Over dinner, we decided on Wild Dunes at Thanksgiving. The rest of the time Anne described her trip to England. I listened.
“Did you see anything besides cathedrals and monuments?” I asked when she paused for breath.
“Caves.”
“Caves?”
“Totally bizarre. This guy named Francis Dashwood had them dug sometime in the eighteenth century. He wanted a Gothic atmosphere, so he had this corny thr
ee-sided stone structure built around the entrance. Cathedral windows, doors, and arches, a stone-bordered portal in the center, and a black wrought-iron fence at each side. Creates a sort of courtyard. Gothic chic, complete with souvenir shop, café, and white plastic tables and chairs for the thirsty medieval tourist.”
She took a sip of wine.
“You enter the caves through a long white tunnel with a low, rounded ceiling.”
“Why white?”
“It’s all fake. The caves were chiseled out of chalk.”
“Where are they?”
“West Wycombe in Buckinghamshire. It’s about an hour’s drive northwest of London. Someone told Ted about the place, so we had to stop off on our way to Oxford.” She rolled her eyes. “Tempe, these caves are mondo bizarro. Passages meander all over the place, with little rooms and crannies and side branches. And they’re filled with all sorts of creepy carvings.”
“Creepy?”
“Most of the engravings look like the work of kids, but they’re way too grotesque.”
“Like what?”
“A face with a cross gouged into its forehead, another wearing a sorcerer’s hat, the mouth and eyes perfect O’s.”
She gave what she must have considered a ghostly grimace.

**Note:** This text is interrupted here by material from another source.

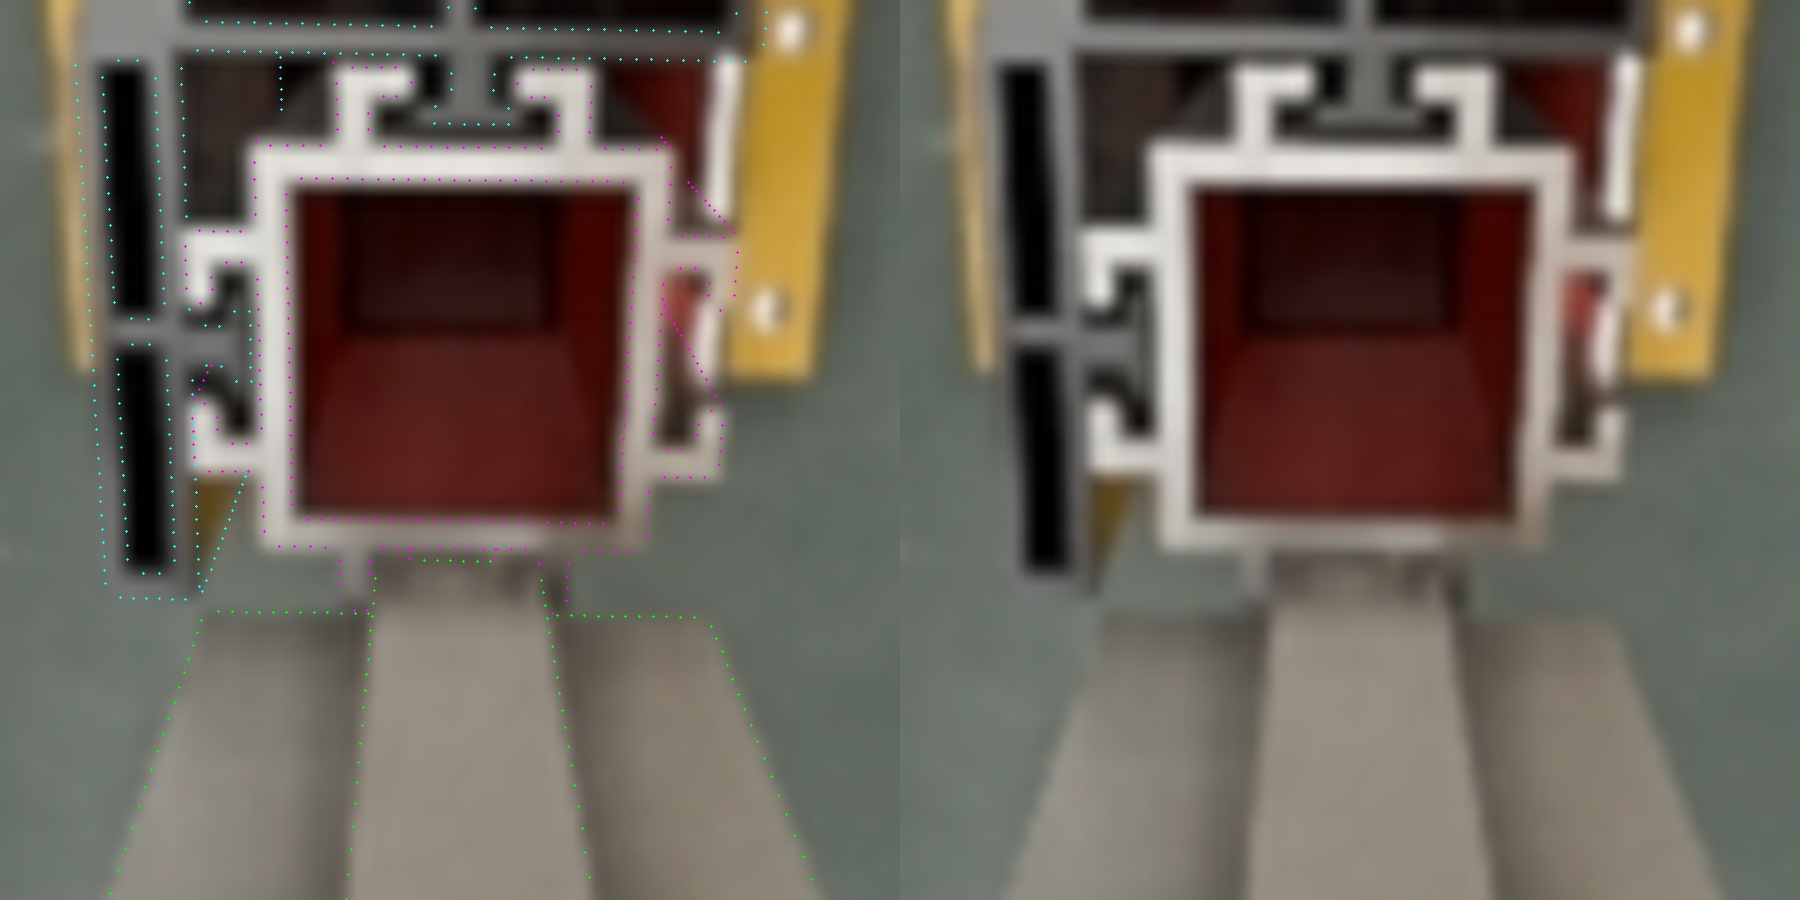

“Tunnels split, then rejoin, then change direction for no reason. There’s a Banqueting Hall and a River Styx, complete with fake stalactites, that you have to cross to enter a chamber called the Inner Temple. My personal favorite was a winding passage to nowhere stuffed with tacky mannequins of Dashwood and his cronies.”
“Why did Dashwood dig the caves?”
“Maybe he had more money than brains. The guy’s mausoleum is there, too. Looks like the Coliseum.”
She drained her wine, swallowed quickly as another idea struck her.
“Or maybe Frank was an eighteenth-century Walt Disney. Planned to make millions opening the place as a tourist attraction.”
“Didn’t they provide an explanation?”
“Yeah. Outside the cave there’s a long brick corridor with wall hangings that give the history. I was taking pictures, so I didn’t read them. Ted did.”
She rechecked her glass, found it still empty.
“Just down the road, there’s an elaborate English manor called Medmenham Abbey. The place was built by twelfth-century Cistercian monks, but Dashwood bought and renovated it to use as a country getaway. Gothic walls, crumbling entrance with engraved motto arching above.”